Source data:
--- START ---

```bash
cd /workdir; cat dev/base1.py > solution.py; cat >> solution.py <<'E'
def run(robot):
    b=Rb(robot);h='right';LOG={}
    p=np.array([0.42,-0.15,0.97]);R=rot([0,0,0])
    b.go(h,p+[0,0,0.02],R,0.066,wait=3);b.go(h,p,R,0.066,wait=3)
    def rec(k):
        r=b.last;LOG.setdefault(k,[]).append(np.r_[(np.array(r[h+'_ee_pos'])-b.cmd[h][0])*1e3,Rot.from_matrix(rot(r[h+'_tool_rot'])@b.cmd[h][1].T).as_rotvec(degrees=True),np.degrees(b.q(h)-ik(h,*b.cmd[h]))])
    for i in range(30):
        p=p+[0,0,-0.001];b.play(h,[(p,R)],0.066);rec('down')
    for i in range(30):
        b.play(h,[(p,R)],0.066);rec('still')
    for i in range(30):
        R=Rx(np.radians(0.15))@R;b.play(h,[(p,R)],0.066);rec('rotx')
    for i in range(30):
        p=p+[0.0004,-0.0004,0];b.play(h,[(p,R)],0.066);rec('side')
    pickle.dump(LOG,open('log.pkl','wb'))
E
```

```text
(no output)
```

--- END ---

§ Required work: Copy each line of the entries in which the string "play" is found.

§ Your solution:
        p=p+[0,0,-0.001];b.play(h,[(p,R)],0.066);rec('down')
        b.play(h,[(p,R)],0.066);rec('still')
        R=Rx(np.radians(0.15))@R;b.play(h,[(p,R)],0.066);rec('rotx')
        p=p+[0.0004,-0.0004,0];b.play(h,[(p,R)],0.066);rec('side')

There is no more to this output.